Just wanted to add a few holidays from my adopted/other home country, the Czech Republic (in case of updates to this sticky).
May 8: end of the Prague Uprising, 1945 (and the day before the Red Army rolled in)
July 5: celebrates Saints Cyril and Metoděje, who arrived in the Czech Republic as missionaries around 860 AD and are credited with creating the Slavonic alphabet and language
July 6: commemorates when philosopher and reformer Jan Hus was burned at the stake in the 15th century
September 28: Saint Wenceslas' Day / Czech Statehood Day
October 28: creation of the Czechoslovak state, 1918
November 17: commemorates the student uprising of 1939 and the student uprising on the same day fifty years later (which sparked the Velvet Revolution).

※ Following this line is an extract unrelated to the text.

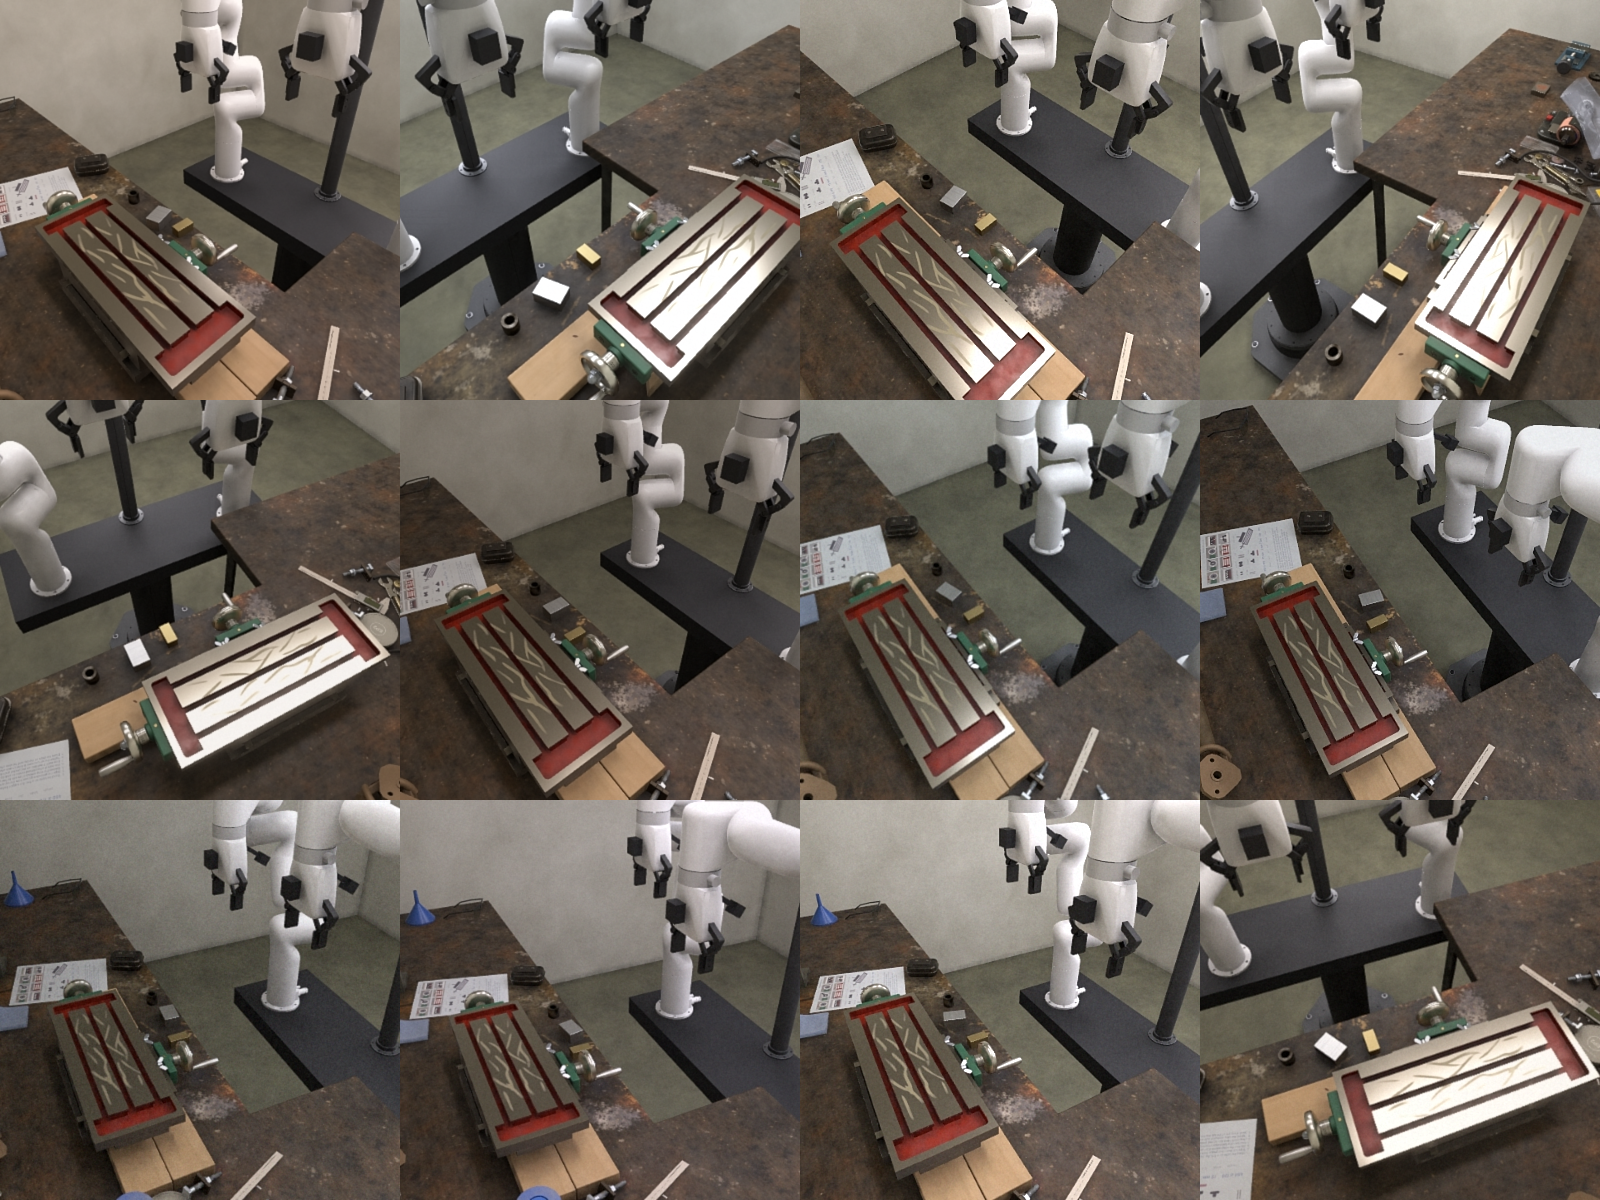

December 5: Saint Nicholas ("Mikuláš," in Czech) Day (On this day, Saint Nicholas--accompanied by a devil and an angel, or at least teenagers dressed up like them--visits children and reads from a book of names, identifying good and bad children. Good children get chocolate. Bad children do not. Teenagers love the holiday because they get paid to roam around the city dressed as Saint Nicholas, an angel, or as a devil, visiting various children and motivating them to shape up.)
December 24: Christmas. (Celebrated only when you can see the golden pig and three stars in the sky!)
Not technically a public holiday but still of importance:
January 16: anniversary of student Jan Palach's death by self-immolation in 1969 in protest of the Soviet invasion; the twentieth anniversary of Palach's death sparked demonstrations against the Communists that resulted in the Velvet Revolution. Palach's grave in Olšanská cemetery always has flowers on it.
Finally...if the Czech team wins gold, silver, or bronze in the world ice hockey championships, the effect is more or less that of a major national holiday.
(This is not a complete list--anyone else should feel free to add dates.)